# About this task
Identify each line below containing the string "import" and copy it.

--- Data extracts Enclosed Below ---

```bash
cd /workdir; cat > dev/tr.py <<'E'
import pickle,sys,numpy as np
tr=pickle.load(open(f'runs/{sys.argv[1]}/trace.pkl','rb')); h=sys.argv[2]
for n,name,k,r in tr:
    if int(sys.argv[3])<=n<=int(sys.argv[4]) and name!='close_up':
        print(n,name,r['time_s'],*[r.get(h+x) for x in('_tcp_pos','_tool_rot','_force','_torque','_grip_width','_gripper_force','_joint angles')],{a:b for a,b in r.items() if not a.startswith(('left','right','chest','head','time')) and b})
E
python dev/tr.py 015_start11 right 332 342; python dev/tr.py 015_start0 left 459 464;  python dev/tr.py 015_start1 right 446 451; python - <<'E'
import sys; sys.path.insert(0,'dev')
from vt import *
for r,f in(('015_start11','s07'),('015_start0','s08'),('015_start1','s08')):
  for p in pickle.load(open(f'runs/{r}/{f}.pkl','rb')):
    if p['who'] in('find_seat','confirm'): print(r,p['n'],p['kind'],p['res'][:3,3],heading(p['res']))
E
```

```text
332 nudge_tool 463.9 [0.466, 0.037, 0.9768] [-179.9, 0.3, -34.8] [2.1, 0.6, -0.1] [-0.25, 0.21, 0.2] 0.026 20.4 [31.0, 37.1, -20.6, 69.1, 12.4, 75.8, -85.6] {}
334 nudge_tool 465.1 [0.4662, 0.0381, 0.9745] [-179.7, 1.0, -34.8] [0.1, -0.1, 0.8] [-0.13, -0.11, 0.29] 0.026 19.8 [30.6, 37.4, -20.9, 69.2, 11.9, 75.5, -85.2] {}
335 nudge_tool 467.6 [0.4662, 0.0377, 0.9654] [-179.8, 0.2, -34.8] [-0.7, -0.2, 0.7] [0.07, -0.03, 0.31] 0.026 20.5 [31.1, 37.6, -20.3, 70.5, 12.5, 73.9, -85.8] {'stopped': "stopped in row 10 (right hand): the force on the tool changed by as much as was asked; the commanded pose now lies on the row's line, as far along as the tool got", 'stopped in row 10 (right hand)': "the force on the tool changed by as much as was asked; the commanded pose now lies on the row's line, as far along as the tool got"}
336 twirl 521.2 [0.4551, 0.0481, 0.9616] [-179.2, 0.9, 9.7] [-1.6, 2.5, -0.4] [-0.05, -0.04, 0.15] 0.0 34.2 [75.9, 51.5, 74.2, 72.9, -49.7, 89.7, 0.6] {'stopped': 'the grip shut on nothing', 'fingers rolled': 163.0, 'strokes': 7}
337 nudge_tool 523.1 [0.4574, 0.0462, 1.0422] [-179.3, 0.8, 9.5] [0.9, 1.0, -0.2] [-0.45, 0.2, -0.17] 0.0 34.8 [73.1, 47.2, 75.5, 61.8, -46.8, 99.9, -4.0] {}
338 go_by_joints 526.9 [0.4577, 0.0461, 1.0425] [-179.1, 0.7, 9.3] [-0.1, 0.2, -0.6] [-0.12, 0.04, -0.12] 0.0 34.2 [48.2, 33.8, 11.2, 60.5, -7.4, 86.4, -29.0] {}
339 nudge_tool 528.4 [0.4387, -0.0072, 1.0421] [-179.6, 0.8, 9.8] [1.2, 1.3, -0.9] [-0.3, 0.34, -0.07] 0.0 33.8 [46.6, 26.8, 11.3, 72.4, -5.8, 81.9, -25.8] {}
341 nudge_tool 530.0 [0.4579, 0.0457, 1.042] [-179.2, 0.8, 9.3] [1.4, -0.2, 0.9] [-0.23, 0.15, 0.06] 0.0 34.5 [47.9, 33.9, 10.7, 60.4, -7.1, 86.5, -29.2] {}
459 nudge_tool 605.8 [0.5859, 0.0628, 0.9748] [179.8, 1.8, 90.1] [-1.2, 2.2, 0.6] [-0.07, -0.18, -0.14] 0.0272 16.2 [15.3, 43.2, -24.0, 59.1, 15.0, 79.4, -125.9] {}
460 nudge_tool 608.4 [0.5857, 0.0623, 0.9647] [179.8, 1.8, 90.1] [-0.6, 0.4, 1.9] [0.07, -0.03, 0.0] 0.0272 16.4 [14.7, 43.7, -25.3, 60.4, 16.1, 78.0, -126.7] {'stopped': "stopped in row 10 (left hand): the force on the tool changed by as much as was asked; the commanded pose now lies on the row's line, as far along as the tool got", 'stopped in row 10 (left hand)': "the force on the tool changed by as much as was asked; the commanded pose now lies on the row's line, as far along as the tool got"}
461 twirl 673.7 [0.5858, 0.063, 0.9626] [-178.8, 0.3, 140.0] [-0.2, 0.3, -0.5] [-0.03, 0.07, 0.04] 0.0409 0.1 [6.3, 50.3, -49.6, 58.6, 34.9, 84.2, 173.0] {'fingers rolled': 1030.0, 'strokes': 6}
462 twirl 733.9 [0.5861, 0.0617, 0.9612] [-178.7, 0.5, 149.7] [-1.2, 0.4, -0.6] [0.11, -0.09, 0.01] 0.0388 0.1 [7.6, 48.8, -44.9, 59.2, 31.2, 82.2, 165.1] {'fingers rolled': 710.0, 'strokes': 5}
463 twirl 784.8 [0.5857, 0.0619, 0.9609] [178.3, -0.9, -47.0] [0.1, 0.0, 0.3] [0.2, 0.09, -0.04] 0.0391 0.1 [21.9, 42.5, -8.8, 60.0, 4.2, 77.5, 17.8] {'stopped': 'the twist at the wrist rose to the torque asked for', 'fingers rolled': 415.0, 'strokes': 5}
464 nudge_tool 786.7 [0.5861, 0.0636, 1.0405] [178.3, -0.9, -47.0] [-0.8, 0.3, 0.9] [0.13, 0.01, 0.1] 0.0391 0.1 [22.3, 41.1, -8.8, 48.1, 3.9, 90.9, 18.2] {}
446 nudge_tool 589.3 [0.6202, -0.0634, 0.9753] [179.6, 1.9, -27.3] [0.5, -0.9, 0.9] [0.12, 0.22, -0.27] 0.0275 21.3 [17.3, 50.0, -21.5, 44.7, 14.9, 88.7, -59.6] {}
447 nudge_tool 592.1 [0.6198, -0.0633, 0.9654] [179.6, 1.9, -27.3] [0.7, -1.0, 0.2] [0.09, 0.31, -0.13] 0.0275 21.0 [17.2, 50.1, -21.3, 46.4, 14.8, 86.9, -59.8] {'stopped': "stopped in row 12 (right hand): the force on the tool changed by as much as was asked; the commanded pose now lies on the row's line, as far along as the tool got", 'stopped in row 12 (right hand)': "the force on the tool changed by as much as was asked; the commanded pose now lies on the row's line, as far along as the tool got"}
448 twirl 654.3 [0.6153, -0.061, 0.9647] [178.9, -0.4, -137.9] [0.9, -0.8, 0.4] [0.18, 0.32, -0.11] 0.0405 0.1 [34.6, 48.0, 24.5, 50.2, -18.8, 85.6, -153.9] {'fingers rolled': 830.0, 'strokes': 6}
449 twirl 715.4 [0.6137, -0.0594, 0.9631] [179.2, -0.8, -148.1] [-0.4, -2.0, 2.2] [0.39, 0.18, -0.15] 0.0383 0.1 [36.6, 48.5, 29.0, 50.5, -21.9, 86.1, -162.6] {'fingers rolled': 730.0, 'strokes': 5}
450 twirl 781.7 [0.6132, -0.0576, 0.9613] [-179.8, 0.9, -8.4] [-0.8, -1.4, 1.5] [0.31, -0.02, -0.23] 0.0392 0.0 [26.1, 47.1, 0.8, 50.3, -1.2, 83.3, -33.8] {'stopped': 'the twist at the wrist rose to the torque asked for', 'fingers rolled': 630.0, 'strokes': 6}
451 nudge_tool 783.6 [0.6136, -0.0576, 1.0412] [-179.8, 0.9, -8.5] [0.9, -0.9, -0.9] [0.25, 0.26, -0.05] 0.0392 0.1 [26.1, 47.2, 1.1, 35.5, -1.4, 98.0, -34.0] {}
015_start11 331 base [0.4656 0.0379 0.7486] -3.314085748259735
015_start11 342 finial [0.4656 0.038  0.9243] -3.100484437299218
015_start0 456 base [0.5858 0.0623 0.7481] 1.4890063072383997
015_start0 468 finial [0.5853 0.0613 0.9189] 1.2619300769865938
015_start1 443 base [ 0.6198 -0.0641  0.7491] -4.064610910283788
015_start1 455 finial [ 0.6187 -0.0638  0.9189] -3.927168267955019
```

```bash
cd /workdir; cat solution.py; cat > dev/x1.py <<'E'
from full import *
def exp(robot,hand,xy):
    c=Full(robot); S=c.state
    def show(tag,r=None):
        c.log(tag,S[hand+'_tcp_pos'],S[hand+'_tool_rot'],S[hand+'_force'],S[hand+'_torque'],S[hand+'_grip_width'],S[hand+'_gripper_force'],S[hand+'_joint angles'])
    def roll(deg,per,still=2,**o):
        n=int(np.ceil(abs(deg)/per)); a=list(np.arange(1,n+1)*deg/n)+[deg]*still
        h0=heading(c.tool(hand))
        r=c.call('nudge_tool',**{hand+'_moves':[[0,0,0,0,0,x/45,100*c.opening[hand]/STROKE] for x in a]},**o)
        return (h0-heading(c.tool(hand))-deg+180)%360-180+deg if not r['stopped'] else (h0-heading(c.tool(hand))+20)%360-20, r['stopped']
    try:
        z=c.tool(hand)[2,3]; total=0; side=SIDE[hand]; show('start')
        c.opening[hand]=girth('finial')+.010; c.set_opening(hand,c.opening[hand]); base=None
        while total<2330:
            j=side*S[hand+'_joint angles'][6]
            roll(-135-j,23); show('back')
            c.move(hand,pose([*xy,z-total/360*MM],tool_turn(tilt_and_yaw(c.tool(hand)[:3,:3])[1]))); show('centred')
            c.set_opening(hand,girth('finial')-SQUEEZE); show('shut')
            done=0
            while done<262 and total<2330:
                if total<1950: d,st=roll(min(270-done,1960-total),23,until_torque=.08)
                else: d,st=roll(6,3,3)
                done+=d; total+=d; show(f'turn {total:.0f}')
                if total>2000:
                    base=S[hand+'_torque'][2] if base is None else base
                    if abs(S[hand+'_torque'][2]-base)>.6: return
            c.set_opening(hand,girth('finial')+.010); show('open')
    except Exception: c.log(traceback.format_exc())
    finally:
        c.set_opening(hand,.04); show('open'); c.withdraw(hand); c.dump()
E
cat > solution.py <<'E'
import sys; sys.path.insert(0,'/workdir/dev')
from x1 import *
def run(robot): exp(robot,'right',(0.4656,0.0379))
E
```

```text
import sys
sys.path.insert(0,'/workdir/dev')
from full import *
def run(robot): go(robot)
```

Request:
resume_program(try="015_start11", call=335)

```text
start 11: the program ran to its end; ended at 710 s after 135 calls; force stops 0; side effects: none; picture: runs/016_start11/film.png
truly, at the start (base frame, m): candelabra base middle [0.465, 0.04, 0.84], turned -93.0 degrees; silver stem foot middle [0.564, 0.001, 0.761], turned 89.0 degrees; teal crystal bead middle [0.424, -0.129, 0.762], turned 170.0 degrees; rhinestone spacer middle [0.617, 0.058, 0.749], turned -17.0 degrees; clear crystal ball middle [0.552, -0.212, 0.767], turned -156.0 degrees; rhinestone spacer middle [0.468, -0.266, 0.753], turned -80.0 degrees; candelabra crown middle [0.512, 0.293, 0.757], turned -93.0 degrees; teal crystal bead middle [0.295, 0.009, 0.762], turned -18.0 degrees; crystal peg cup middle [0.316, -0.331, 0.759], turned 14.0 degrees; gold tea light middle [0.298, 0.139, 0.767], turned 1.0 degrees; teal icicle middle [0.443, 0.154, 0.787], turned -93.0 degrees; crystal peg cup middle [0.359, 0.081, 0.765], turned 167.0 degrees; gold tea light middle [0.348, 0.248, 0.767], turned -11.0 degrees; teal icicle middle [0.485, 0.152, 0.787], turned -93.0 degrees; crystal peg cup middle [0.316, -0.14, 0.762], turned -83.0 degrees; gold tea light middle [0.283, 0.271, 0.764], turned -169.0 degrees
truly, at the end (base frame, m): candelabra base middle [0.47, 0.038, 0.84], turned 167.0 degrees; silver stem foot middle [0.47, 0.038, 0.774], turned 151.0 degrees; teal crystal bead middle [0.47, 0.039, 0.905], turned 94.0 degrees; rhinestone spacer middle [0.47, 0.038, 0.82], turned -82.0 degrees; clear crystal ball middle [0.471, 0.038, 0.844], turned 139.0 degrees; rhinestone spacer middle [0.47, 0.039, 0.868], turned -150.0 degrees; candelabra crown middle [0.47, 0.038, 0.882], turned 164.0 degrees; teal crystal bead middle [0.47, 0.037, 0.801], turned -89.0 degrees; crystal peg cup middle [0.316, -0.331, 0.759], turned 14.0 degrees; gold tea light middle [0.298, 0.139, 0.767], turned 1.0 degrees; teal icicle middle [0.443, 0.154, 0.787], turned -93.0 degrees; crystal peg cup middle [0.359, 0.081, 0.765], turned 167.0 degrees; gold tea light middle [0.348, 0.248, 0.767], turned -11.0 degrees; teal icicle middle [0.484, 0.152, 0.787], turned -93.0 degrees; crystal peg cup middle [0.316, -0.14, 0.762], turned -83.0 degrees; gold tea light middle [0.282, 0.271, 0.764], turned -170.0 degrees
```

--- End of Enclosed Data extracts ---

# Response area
import pickle,sys,numpy as np
import sys; sys.path.insert(0,'dev')
from vt import *
from full import *
import sys; sys.path.insert(0,'/workdir/dev')
from x1 import *
import sys
from full import *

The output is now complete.